Dans ce pays surpeuplé, durement touché par la pauvreté et par une myriade d’autres problèmes qu’est l’Inde, la sympathie pour le sort des étrangers tend à devenir une denrée rare. Les réfugiés disputent des terres et des ressources limitées à d’autres groupes défavorisés.

 
 

Education à la survie

Les réfugiés sri-lankais ont habilement tourné l’adversité à leur avantage. Lorsque, fatiguées des pressions exercées par les autorités, les ONG indiennes ont mis un terme à leur action au sein des camps de réfugiés, ceux-ci ont aussitôt réagi en créant de puissants groupes d’auto-assistance. Cela n’a pas été sans susciter d’amères critiques, de la part notamment des ONG indiennes évincées des camps. Actuellement, des négociations tendues sont en cours entre les autorités du Tamil Nadu et le gouvernement central, en vue d’obtenir la révocation du décret interdisant aux ONG l’accès à ces camps.
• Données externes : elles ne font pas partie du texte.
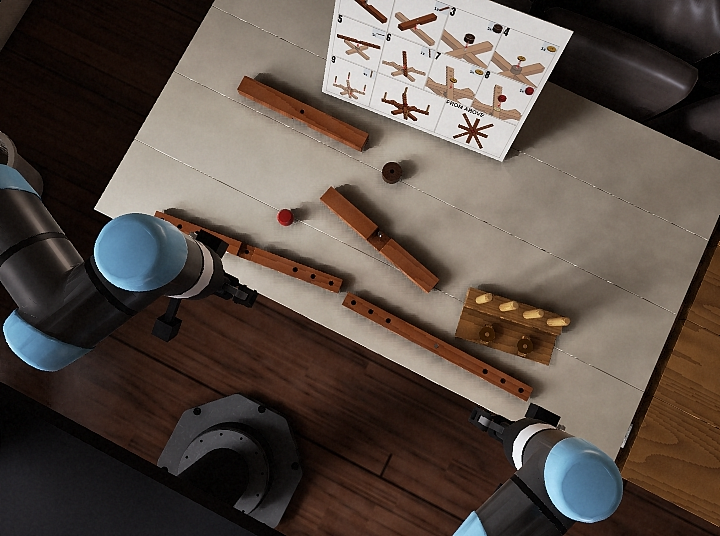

De leur côté, les Tamouls sri-lankais réfugiés en Inde ont démontré qu’ils étaient de rudes interlocuteurs, capables eux aussi d’exercer de redoutables pressions. A la suite de l’assassinat de Rajiv Gandhi, Jayalalitha Jayaram, qui était à l’époque à la tête du gouvernement du Tamil Nadu, avait interdit aux enfants des réfugiés l’accès à tous les établissements éducatifs. L’avenir d’une génération entière était menacé. Les réfugiés réagirent en créant des
classes spéciales dans les camps. Simultanément, une campagne virulente fut lancée afin de faire annuler cette mesure. Des enfants réfugiés formèrent un choeur qui se produisait régulièrement lors de manifestations publiques auxquelles assistaient des fonctionnaires d’Etat. Les chants interprétés dans ces occasions plaidaient la compassion en faveur des frères tamouls. Cet effort fut payant: les étudiants sri-lankais purent à nouveau fréquenter les écoles. Pour les réfugiés, l’éducation et la musique se sont révélés de véritables instruments de la survie.

Patralekha Chaterjee
Ancienne étudiante du Refugee Studies Programme de l’Université d’Oxford, l’auteur travaille aujourd’hui comme journaliste à New Delhi. Elle est spécialisée dans les problèmes des populations migrantes.